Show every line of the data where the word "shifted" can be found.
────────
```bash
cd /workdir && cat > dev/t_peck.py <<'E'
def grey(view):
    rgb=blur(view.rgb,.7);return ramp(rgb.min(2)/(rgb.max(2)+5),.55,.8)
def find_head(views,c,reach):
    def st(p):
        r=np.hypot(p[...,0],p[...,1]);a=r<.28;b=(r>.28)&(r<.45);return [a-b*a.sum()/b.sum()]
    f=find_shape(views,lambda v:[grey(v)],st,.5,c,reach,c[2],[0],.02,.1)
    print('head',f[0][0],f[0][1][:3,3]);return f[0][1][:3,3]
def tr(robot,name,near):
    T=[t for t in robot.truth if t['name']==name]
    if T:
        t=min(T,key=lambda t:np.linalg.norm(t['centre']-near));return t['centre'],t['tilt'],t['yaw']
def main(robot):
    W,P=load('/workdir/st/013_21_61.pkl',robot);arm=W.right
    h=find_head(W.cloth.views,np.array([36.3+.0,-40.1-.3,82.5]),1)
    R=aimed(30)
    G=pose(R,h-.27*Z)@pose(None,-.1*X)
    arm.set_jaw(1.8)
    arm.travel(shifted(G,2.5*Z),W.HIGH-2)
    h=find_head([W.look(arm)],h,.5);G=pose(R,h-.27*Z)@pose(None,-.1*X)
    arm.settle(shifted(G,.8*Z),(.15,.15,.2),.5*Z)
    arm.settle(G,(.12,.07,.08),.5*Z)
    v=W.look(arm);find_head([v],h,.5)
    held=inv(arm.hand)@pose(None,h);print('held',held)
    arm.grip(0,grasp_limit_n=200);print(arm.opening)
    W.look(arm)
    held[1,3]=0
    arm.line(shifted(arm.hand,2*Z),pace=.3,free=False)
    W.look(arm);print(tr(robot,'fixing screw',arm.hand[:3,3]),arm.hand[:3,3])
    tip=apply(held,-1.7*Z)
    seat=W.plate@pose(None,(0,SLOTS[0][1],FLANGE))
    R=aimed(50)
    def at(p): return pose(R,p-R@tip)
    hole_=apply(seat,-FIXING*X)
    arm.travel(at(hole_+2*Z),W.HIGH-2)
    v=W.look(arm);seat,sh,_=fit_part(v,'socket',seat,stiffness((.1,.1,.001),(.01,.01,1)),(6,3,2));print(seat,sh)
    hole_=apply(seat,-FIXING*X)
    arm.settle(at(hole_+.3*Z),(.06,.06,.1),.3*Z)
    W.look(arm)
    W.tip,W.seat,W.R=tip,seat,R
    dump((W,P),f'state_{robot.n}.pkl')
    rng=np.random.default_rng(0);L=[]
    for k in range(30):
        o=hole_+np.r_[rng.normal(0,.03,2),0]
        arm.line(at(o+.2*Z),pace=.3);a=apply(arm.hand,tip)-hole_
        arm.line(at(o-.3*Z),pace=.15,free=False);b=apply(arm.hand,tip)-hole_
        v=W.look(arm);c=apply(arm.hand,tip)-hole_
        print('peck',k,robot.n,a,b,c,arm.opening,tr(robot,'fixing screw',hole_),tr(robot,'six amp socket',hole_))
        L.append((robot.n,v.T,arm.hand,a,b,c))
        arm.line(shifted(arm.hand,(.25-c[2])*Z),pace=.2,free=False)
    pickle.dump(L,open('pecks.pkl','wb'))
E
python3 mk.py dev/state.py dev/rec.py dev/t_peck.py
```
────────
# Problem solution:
    arm.travel(shifted(G,2.5*Z),W.HIGH-2)
    arm.settle(shifted(G,.8*Z),(.15,.15,.2),.5*Z)
    arm.line(shifted(arm.hand,2*Z),pace=.3,free=False)
        arm.line(shifted(arm.hand,(.25-c[2])*Z),pace=.2,free=False)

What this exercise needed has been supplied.